Haikal manggut. Aku membalikkan badan menaruh alat bekas blend smoothies ke dalam kitchen sink. Abah lewat dengan mengucap nada peringatan. "Eh eh, Adek adek ... duduk." Ternyata lagi memperingati Haikal yang minum sambil berdiri.

Dia menurunkan gelasnya yang diangkat tinggi saat minum, lalu menatap Abah dengan cengiran khasnya. "Hehe sudah habis, Ba."

Kak Aidan datang mengacak surai Haikal yang akan mendapat ceramah Abah dengan sudut bibir yang di tarik, kemudian dia menghampiriku. "Ada yang bisa dibantu?"dia tiba-tiba menawarkan diri.

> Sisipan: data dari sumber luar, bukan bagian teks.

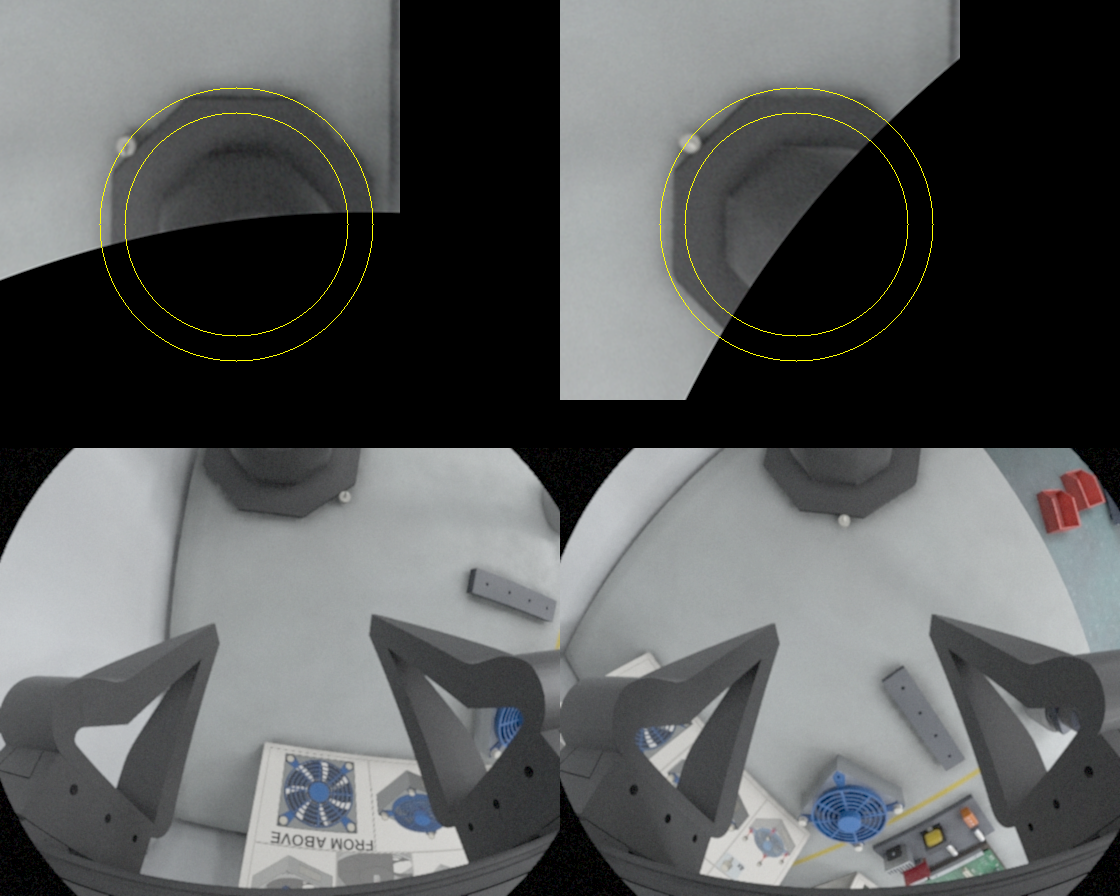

Di apartemen, setiap habis selesai masak atau sehabis makan, Kak Aidan tidak pernah absen membantuku mencuci piring. Atau biasanya di awal dia membuat kesepakatan. Aku memasak, dia mencuci piring. Aku bagian vacum, dia ngepel. Aku jemur, dia yang mengangkat. Begitu seterusnya. Kata Kak Aidan, itu baru namanya love together bukan live together, segala sesuatunya harus dilakukan seimbang sebisamungkin.

"Nggak apa-apa ini tinggal sedikit lagi. Kamu langsung sarapan aja," Elakku.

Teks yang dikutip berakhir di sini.